Department of Public Enterprises misled unions about its real intentions

According to the unions, in previous meetings, the DPE had proposed to start SAA’s operations with 2,900 employees. This was following an order from the labor court instructing the BRPs to withdraw the retrenchment notices sent to the staff. These notices had been issued without even presenting a business rescue plan. 

As per the plan finally presented by the BRPs, almost the entire SAA staff is to be laid off and the assets of the state-owned enterprise will be sold to private entities in order to raise the finances to pay for the staff’s severance package. The unions claim that this does not qualify as a business rescue plan. 

In the meantime, the Public Enterprises Minister Pravin Gordhan – who heads the DPE which appointed Leslie Matuson and Siviwe Dongwana as the BRPs – also fell apart with them, and asserted that winding up the strategic national asset was not an option.

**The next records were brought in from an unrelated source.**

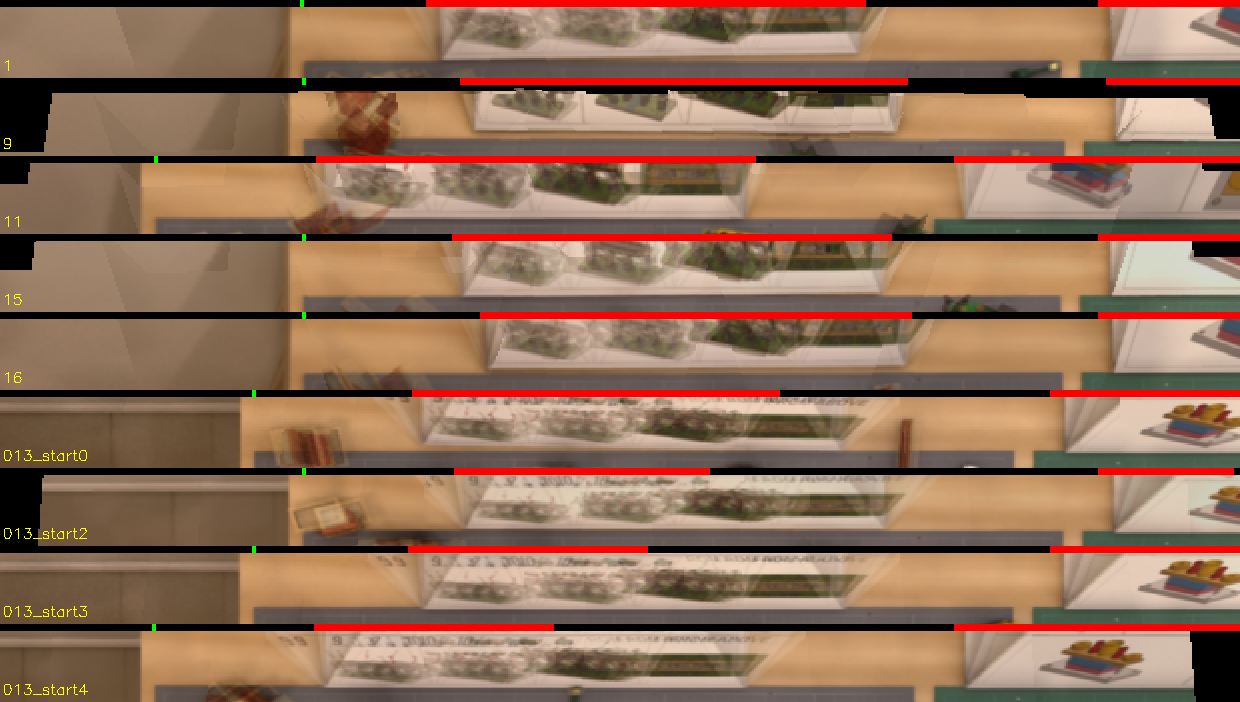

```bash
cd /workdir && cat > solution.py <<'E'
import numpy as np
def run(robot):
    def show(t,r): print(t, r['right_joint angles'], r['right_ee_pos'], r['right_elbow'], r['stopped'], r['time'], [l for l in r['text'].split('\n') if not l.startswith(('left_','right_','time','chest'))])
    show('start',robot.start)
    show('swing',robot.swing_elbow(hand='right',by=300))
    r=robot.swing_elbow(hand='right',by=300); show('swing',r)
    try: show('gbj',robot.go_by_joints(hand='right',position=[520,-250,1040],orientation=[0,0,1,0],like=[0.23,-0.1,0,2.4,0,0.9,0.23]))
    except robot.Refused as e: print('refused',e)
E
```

Further, casting aspersions about possible conflict of interests which the two BRPs may have in liquidating the airline, Gordhan had asked, “Who is waiting in the wings to pick up what pieces at what price?”

After all this public display that his department would not allow SAA to be liquidated, the unions were let in on a surprise two weeks ago during a meeting with Seabury Capital Group, which has been hired by the DPE as a consultant to work out a turnaround strategy for SAA.  

At this meeting, “they presented to us what the plan was for the airline. In their presentation they were explicit that their plan was.. to liquidate the airline. They said they had received that mandate from the DPE,” Hlubi-Majola said. However, the unions were yet again reassured by the DPE that the government was committed to saving the airline.

Finally, last week, the department did a volte-face and supported the plan of the BRPs to retain no more than 1,000 workers from the staff. This plan makes no mention of reviewing the contracts which have drained the finances of SAA.

For the benefit of global capital

Further, the “DPE has (also) taken the decision that SAA must only operate next year,” Hlubi-Majola said, arguing that this is evidence that the department’s real intention is to ensure that the airline is eventually liquidated.  

“[M]any commercial airlines are starting to operate. By the time SAA starts operating next year, its market share will have been eaten up by other multinational airlines,” she complained. 

“As we speak, [the US-based] Delta Air Lines is applying to take up some of the routes which SAA was flying between Johannesburg and Cape Town. So it is our view that SAA is being destroyed for the benefit of the global capital.”

Concealing this agenda, a popular narrative has been constructed by a coterie of pro-capital economists, and amplified by the mainstream media, that SAA is “an unjustified burden on the fiscus and taxpayers.”

As a result, “instead of demanding that SAA and all other State Owned Enterprises(SOEs) be returned to competent, honest and efficient management in the interests of the entire country,” the public opinion “has increasingly turned towards support for the closing down of SAA,” the unions stated.

Such an opinion “ignore(s) the role that SAA has been playing in creating competitive prices in the market by way of pushing the prices of other airlines down, and the vital strategic role SAA was playing in respect of tourism and other vital sectors in the South African economy.”

If SAA is allowed to be wound up in accordance with this misled opinion, “it must follow that all other SOEs, such as Eskom and PRASA and for that matter, most municipalities, should also be closed down.”

Under the circumstances where the unemployment rate, even before the lockdown, was already at an “alarmingly high” rate of almost 30%, such a closing down of SOEs, one after another, would “in essence mean that we as South Africans, and more particularly (as) workers, must simply accept the reality of a failed State with all the hardships that are to follow from that,” the unions maintain.  

“Nobody, should accept this, and we, as major unions at SAA, will most definitely not accept this,” NUMSA and SACCA have reiterated, adding that they are exploring the various legal actions they could take to stop such a disaster from unfolding.